He became a Commissioner of Revenue in 1770 and First Commissioner in 1780.
He was Prime Minister Pitt's principal Irish advisor and wielded considerable influence in Ireland both through his position and family connections.
Beresford was notorious for filling positions with family connections or friends and ensured that the Lord Lieutenant Carlisle and Chief Secretary Eden lived on in street and bridge names after they had left Ireland. When Lord Fitzwilliam came to Ireland as Lord Lieutenant in 1795, he found that Beresford 'was filling a situation greater than that of the Lord Lieutenant' and that he was virtually 'King of Ireland'.
As a Wide Streets Commissioner, Beresford was responsible for bringing the architect James Gandon to Dublin to design the Custom House and in his role as the First Commissioner of Revenue he enjoyed the privilege of apartments in the completed building.

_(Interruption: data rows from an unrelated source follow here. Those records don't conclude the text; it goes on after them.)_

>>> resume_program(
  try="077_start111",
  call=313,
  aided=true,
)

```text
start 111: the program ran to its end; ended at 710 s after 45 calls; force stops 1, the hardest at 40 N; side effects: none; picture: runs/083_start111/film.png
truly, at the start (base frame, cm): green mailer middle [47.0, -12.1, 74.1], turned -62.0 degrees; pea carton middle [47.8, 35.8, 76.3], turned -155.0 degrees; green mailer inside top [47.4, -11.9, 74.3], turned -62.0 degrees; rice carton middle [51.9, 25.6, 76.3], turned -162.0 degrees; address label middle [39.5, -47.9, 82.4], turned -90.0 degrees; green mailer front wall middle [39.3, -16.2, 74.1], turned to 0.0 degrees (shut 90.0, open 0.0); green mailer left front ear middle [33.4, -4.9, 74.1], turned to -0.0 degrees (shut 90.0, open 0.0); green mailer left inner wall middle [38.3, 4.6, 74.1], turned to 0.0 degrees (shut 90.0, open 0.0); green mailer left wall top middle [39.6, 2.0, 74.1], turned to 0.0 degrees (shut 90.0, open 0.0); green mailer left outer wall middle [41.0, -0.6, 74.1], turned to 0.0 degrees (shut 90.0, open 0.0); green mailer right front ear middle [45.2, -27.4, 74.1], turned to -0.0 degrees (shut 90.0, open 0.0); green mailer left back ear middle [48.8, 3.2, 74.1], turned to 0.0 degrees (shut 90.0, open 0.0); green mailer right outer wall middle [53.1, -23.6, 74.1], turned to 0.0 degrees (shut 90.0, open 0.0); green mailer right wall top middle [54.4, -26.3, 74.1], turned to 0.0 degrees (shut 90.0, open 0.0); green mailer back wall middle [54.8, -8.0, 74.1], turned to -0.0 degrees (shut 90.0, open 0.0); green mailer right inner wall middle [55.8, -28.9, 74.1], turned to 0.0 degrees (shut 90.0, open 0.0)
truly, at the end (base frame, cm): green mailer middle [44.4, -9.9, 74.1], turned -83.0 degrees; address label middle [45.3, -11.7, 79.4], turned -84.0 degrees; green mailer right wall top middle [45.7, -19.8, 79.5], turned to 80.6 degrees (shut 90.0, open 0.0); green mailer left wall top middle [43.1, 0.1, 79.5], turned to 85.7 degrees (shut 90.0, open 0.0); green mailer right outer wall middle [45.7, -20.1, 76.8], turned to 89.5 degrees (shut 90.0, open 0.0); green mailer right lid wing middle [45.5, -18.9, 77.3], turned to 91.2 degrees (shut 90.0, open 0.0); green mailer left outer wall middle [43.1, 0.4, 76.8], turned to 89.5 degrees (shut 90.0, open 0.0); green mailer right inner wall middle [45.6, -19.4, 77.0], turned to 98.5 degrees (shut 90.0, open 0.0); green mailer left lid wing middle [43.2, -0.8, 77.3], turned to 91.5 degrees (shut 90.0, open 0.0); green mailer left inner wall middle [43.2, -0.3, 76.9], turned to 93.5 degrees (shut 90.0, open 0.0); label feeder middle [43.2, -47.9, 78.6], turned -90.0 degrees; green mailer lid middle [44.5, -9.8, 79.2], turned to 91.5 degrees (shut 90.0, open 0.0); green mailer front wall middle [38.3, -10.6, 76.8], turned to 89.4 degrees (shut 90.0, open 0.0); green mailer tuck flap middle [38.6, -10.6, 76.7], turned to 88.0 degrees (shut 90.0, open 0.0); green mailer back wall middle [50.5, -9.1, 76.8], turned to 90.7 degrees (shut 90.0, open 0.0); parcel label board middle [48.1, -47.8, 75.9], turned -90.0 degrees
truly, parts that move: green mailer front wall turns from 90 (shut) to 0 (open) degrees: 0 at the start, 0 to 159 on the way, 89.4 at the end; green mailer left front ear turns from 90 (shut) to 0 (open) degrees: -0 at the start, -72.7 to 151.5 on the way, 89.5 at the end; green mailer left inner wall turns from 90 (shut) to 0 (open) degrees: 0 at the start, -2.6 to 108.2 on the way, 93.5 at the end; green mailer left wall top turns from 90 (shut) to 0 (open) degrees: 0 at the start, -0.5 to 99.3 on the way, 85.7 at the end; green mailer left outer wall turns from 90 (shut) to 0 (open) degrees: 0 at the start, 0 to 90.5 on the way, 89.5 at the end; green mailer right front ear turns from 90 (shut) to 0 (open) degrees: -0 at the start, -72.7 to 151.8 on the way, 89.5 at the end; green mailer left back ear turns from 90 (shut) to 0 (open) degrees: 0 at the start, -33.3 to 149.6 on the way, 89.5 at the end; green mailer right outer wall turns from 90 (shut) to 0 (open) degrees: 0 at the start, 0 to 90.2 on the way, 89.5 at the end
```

This apartment were in the north eastern pavilion.
After the 1798 rebellion, Beresford was sufficiently unsettled to turn the stables to the rear of Tyrone House into a torturing barracks. It is for this unfortunate lapse from genial stroke puller and political manoeuvrer into barbarity that he is mainly remembered rather than for bringing James Gandon to Ireland.
The curved terrace of Beresford Place that faces the north front of the Custom House is named after him and faces the apartments that he once inhabited.
Busáras
It requires the greatest call on Christian charity to have to fight for a building with those officials of Departments of State who are merely administrators of a branch of fluctuating government power and who yet impose their personal whims on permanent buildings.(Michael Scott, 1955, p. 63)
Busáras is situated behind James Gandon's masterpiece, the Custom House (1781-1791) and beside Beresford Place (1795-1800). The Custom House is considered architecturally the most important building in Dublin and is sited on the river front with Beresford Place to the rear. Beresford Place is a short curving terrace of five houses built on an axis with the central dome of the Custom House. The terrace was designed by Gandon in 1790 but was much simplified from his designs in execution.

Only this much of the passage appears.